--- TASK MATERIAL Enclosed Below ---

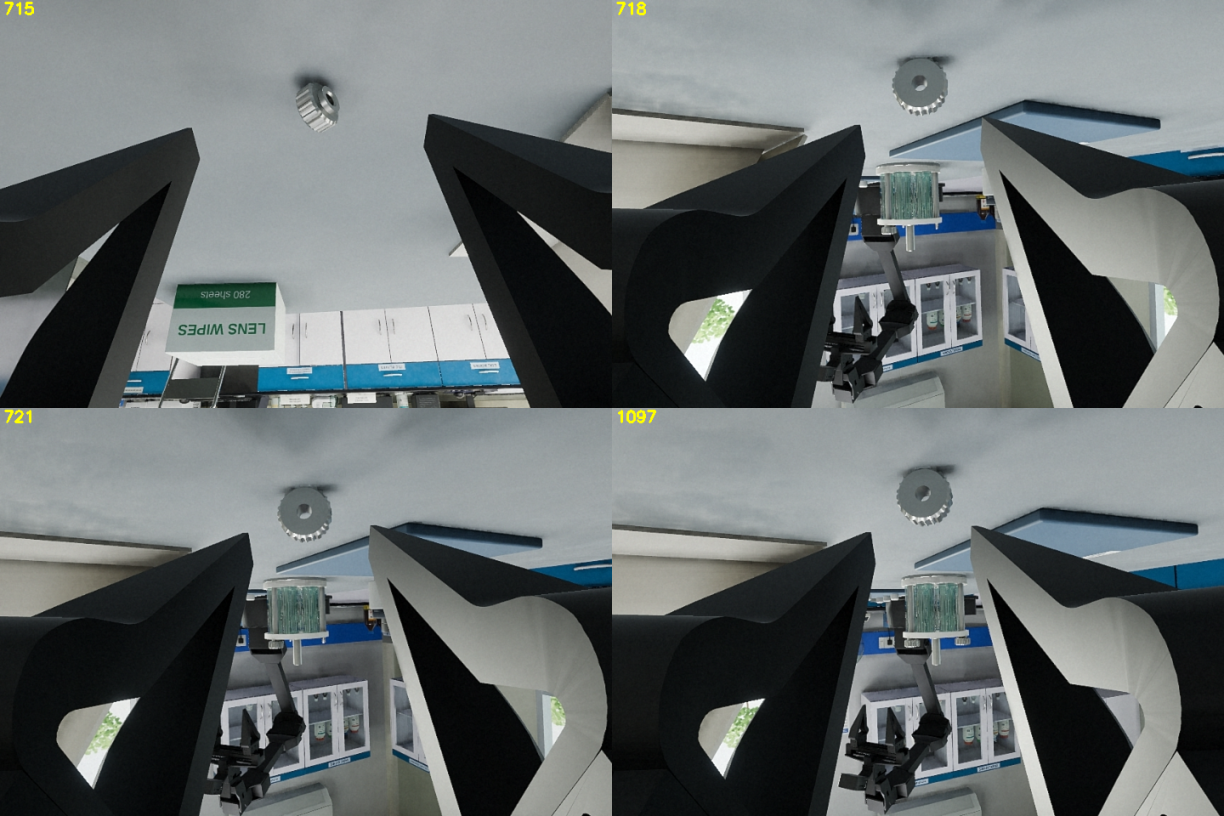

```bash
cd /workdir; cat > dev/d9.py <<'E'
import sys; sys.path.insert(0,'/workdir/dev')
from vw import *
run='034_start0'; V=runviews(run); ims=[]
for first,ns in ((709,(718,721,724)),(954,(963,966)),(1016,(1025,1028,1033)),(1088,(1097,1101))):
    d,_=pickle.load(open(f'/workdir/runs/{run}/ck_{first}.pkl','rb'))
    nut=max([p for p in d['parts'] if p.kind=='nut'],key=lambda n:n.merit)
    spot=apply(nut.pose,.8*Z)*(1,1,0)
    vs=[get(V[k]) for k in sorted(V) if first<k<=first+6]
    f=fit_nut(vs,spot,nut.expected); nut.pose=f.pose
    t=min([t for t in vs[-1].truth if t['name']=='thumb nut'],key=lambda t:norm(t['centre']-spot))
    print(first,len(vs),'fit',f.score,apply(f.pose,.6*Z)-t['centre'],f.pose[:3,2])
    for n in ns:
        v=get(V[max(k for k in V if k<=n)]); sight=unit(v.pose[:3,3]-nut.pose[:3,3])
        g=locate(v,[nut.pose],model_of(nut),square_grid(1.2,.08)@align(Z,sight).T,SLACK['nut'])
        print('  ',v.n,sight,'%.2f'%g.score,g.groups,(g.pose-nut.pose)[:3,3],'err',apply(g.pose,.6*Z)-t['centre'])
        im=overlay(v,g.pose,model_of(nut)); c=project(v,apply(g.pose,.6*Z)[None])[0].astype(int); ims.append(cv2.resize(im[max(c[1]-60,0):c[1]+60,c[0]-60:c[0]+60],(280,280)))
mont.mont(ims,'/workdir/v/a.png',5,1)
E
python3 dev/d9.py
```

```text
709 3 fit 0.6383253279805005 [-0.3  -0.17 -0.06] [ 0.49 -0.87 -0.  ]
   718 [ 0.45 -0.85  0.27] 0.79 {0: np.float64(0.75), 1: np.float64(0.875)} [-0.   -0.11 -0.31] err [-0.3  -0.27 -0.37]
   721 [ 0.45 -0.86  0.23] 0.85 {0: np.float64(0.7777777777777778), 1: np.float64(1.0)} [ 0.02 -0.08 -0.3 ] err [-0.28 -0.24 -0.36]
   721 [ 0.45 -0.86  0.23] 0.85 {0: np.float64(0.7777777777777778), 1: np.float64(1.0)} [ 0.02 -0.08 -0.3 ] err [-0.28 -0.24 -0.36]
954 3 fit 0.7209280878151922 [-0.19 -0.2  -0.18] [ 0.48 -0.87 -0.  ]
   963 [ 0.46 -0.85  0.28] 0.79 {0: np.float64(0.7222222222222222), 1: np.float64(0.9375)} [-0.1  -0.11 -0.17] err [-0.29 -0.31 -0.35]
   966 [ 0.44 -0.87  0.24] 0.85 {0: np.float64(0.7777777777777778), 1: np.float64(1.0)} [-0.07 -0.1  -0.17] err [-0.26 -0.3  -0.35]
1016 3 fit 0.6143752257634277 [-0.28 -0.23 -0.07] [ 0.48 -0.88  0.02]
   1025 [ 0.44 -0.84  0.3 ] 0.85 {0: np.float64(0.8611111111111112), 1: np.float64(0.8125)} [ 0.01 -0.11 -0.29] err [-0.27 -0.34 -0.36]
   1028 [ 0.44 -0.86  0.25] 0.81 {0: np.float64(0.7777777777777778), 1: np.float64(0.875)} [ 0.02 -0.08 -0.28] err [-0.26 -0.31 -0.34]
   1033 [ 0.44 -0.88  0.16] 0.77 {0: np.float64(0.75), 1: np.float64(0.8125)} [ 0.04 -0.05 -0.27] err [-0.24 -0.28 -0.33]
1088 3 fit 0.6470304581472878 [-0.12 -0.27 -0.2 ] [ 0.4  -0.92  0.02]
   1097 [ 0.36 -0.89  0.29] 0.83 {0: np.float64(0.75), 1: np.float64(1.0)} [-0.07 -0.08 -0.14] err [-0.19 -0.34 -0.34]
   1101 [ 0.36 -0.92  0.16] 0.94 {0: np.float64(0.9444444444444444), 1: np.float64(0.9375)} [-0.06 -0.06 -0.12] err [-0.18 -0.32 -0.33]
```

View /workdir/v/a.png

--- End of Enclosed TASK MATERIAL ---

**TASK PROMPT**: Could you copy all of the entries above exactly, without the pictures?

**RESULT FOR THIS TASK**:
```bash
cd /workdir; cat > dev/d9.py <<'E'
import sys; sys.path.insert(0,'/workdir/dev')
from vw import *
run='034_start0'; V=runviews(run); ims=[]
for first,ns in ((709,(718,721,724)),(954,(963,966)),(1016,(1025,1028,1033)),(1088,(1097,1101))):
    d,_=pickle.load(open(f'/workdir/runs/{run}/ck_{first}.pkl','rb'))
    nut=max([p for p in d['parts'] if p.kind=='nut'],key=lambda n:n.merit)
    spot=apply(nut.pose,.8*Z)*(1,1,0)
    vs=[get(V[k]) for k in sorted(V) if first<k<=first+6]
    f=fit_nut(vs,spot,nut.expected); nut.pose=f.pose
    t=min([t for t in vs[-1].truth if t['name']=='thumb nut'],key=lambda t:norm(t['centre']-spot))
    print(first,len(vs),'fit',f.score,apply(f.pose,.6*Z)-t['centre'],f.pose[:3,2])
    for n in ns:
        v=get(V[max(k for k in V if k<=n)]); sight=unit(v.pose[:3,3]-nut.pose[:3,3])
        g=locate(v,[nut.pose],model_of(nut),square_grid(1.2,.08)@align(Z,sight).T,SLACK['nut'])
        print('  ',v.n,sight,'%.2f'%g.score,g.groups,(g.pose-nut.pose)[:3,3],'err',apply(g.pose,.6*Z)-t['centre'])
        im=overlay(v,g.pose,model_of(nut)); c=project(v,apply(g.pose,.6*Z)[None])[0].astype(int); ims.append(cv2.resize(im[max(c[1]-60,0):c[1]+60,c[0]-60:c[0]+60],(280,280)))
mont.mont(ims,'/workdir/v/a.png',5,1)
E
python3 dev/d9.py
```

```text
709 3 fit 0.6383253279805005 [-0.3  -0.17 -0.06] [ 0.49 -0.87 -0.  ]
   718 [ 0.45 -0.85  0.27] 0.79 {0: np.float64(0.75), 1: np.float64(0.875)} [-0.   -0.11 -0.31] err [-0.3  -0.27 -0.37]
   721 [ 0.45 -0.86  0.23] 0.85 {0: np.float64(0.7777777777777778), 1: np.float64(1.0)} [ 0.02 -0.08 -0.3 ] err [-0.28 -0.24 -0.36]
   721 [ 0.45 -0.86  0.23] 0.85 {0: np.float64(0.7777777777777778), 1: np.float64(1.0)} [ 0.02 -0.08 -0.3 ] err [-0.28 -0.24 -0.36]
954 3 fit 0.7209280878151922 [-0.19 -0.2  -0.18] [ 0.48 -0.87 -0.  ]
   963 [ 0.46 -0.85  0.28] 0.79 {0: np.float64(0.7222222222222222), 1: np.float64(0.9375)} [-0.1  -0.11 -0.17] err [-0.29 -0.31 -0.35]
   966 [ 0.44 -0.87  0.24] 0.85 {0: np.float64(0.7777777777777778), 1: np.float64(1.0)} [-0.07 -0.1  -0.17] err [-0.26 -0.3  -0.35]
1016 3 fit 0.6143752257634277 [-0.28 -0.23 -0.07] [ 0.48 -0.88  0.02]
   1025 [ 0.44 -0.84  0.3 ] 0.85 {0: np.float64(0.8611111111111112), 1: np.float64(0.8125)} [ 0.01 -0.11 -0.29] err [-0.27 -0.34 -0.36]
   1028 [ 0.44 -0.86  0.25] 0.81 {0: np.float64(0.7777777777777778), 1: np.float64(0.875)} [ 0.02 -0.08 -0.28] err [-0.26 -0.31 -0.34]
   1033 [ 0.44 -0.88  0.16] 0.77 {0: np.float64(0.75), 1: np.float64(0.8125)} [ 0.04 -0.05 -0.27] err [-0.24 -0.28 -0.33]
1088 3 fit 0.6470304581472878 [-0.12 -0.27 -0.2 ] [ 0.4  -0.92  0.02]
   1097 [ 0.36 -0.89  0.29] 0.83 {0: np.float64(0.75), 1: np.float64(1.0)} [-0.07 -0.08 -0.14] err [-0.19 -0.34 -0.34]
   1101 [ 0.36 -0.92  0.16] 0.94 {0: np.float64(0.9444444444444444), 1: np.float64(0.9375)} [-0.06 -0.06 -0.12] err [-0.18 -0.32 -0.33]
```

View /workdir/v/a.png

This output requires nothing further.